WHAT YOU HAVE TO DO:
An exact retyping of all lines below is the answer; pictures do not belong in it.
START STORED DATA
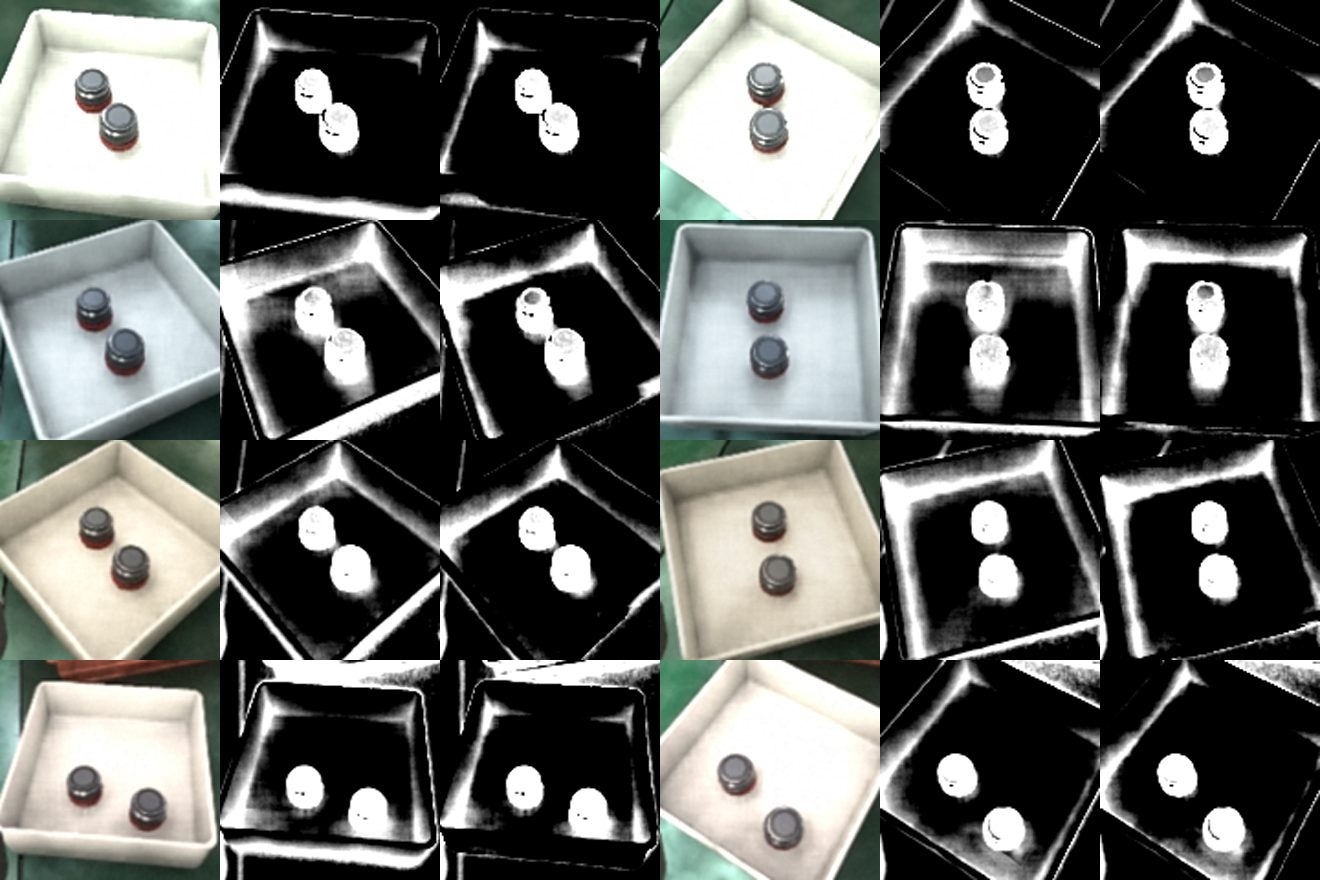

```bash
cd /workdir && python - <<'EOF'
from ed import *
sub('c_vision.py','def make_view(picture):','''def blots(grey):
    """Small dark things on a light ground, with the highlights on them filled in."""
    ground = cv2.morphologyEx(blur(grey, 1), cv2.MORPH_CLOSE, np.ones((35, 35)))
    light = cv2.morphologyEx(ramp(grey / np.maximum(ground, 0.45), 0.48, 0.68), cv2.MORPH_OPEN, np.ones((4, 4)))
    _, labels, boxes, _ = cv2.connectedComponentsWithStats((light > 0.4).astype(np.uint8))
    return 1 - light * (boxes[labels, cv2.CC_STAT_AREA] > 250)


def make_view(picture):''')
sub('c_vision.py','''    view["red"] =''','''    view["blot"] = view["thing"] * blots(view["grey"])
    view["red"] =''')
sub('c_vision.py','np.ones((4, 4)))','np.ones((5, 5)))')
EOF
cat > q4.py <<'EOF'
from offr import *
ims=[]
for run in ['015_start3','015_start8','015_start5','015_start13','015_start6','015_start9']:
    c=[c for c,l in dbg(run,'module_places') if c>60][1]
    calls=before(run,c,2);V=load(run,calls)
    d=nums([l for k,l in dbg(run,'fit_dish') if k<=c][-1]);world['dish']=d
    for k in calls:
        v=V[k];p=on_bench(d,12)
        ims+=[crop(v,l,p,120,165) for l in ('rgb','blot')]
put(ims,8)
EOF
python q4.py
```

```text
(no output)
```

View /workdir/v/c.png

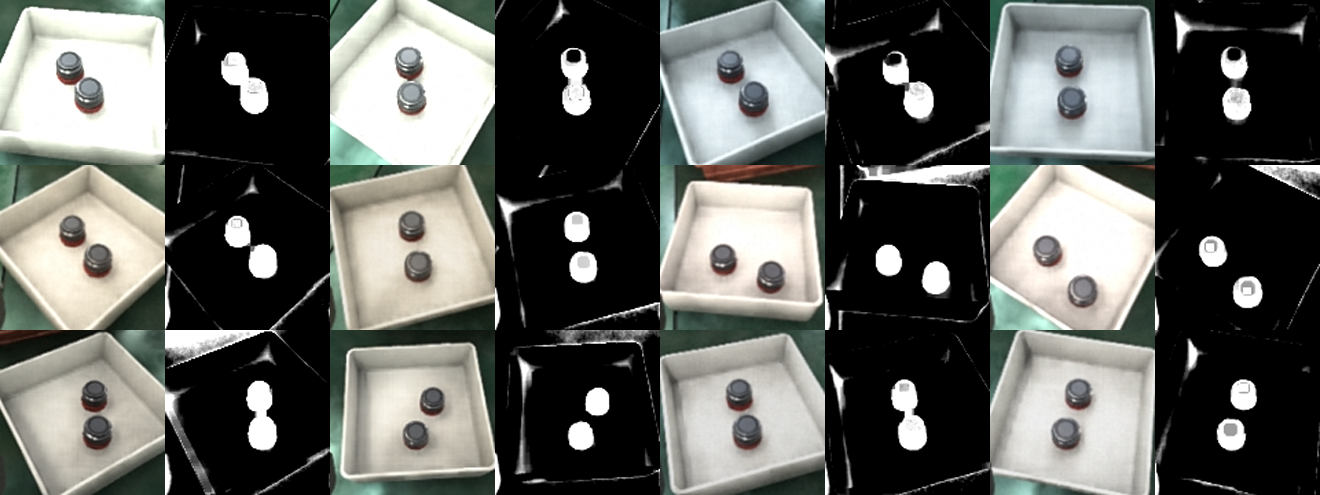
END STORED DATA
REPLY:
```bash
cd /workdir && python - <<'EOF'
from ed import *
sub('c_vision.py','def make_view(picture):','''def blots(grey):
    """Small dark things on a light ground, with the highlights on them filled in."""
    ground = cv2.morphologyEx(blur(grey, 1), cv2.MORPH_CLOSE, np.ones((35, 35)))
    light = cv2.morphologyEx(ramp(grey / np.maximum(ground, 0.45), 0.48, 0.68), cv2.MORPH_OPEN, np.ones((4, 4)))
    _, labels, boxes, _ = cv2.connectedComponentsWithStats((light > 0.4).astype(np.uint8))
    return 1 - light * (boxes[labels, cv2.CC_STAT_AREA] > 250)


def make_view(picture):''')
sub('c_vision.py','''    view["red"] =''','''    view["blot"] = view["thing"] * blots(view["grey"])
    view["red"] =''')
sub('c_vision.py','np.ones((4, 4)))','np.ones((5, 5)))')
EOF
cat > q4.py <<'EOF'
from offr import *
ims=[]
for run in ['015_start3','015_start8','015_start5','015_start13','015_start6','015_start9']:
    c=[c for c,l in dbg(run,'module_places') if c>60][1]
    calls=before(run,c,2);V=load(run,calls)
    d=nums([l for k,l in dbg(run,'fit_dish') if k<=c][-1]);world['dish']=d
    for k in calls:
        v=V[k];p=on_bench(d,12)
        ims+=[crop(v,l,p,120,165) for l in ('rgb','blot')]
put(ims,8)
EOF
python q4.py
```

```text
(no output)
```

View /workdir/v/c.png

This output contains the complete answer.